Double Glueing over Free Exponential: with Measure Theoretic Applications

TL;DR

This paper introduces a measure-theoretic method to lift the free exponential construction over double glueing in orthogonality categories, with applications to s-finite transition kernels and probabilistic coherent spaces.

Contribution

It presents a new measure-theoretic approach to lift free exponential constructions in orthogonality categories, extending to s-finite kernels and probabilistic spaces.

Findings

TsK^op has the free exponential described via measure theory

Orthogonality between measures and functions is reciprocal in TsK

The lifted free exponential subsumes probabilistic coherent spaces

Abstract

This paper provides a compact method to lift the free exponential construction of Mellies-Tabareau-Tasson over the Hyland-Schalk double glueing for orthogonality categories.

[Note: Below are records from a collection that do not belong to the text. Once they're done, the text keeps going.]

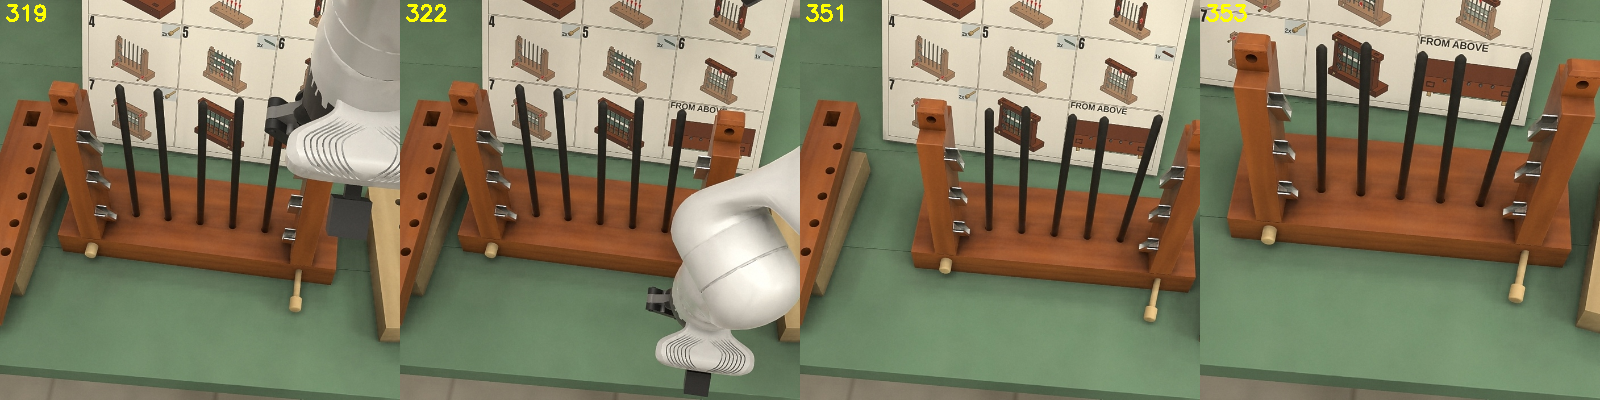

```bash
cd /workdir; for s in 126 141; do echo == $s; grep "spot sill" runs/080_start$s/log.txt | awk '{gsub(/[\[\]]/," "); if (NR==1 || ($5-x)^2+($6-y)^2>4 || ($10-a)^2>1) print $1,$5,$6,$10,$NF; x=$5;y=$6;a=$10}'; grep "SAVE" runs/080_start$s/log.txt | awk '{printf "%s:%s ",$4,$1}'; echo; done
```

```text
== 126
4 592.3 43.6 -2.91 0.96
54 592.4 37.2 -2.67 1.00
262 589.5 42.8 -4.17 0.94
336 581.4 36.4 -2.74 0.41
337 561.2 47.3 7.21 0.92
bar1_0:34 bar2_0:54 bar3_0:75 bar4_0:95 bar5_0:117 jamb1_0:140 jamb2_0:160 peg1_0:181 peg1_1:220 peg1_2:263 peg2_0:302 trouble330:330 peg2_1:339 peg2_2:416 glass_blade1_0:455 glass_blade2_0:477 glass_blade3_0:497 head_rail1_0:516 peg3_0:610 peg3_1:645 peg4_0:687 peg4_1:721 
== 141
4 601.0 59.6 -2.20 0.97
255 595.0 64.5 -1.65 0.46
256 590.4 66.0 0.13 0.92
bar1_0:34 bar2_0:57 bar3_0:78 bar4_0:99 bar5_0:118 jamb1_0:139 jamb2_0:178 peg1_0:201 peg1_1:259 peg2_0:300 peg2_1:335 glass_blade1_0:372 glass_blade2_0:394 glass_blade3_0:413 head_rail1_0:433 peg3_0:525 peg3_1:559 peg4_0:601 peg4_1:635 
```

A condition ``reciprocity of orthogonality'' is presented simply enough to lift the free exponential over the double glueing in terms of the orthogonality. Our general method applies to the monoidal category TsK of the s-finite transition kernels with countable biproducts. We show (i) TsK^op has the free exponential, which is shown to be describable in terms of measure theory. (ii) The s-finite transition kernels have an orthogonality between measures and measurable functions in terms of Lebesgue integrals. The orthogonality is reciprocal, hence the free exponential of (i) lifts to the orthogonality category O_I(TsK^op), which subsumes Ehrhard et al's probabilistic coherent spaces as a full subcategory of countable measurable spaces. To lift the free exponential, the measure-theoretic uniform convergence theorem commuting Lebesgue integral and limit plays a crucial role as well as Fubini-Tonelli theorem for double integral in s-finiteness. Our measure-theoretic orthogonality is considered as a continuous version of the orthogonality of the probabilistic coherent spaces for linear logic, and in particular provides a two layered decomposition of Crubille et al's direct free exponential for these spaces.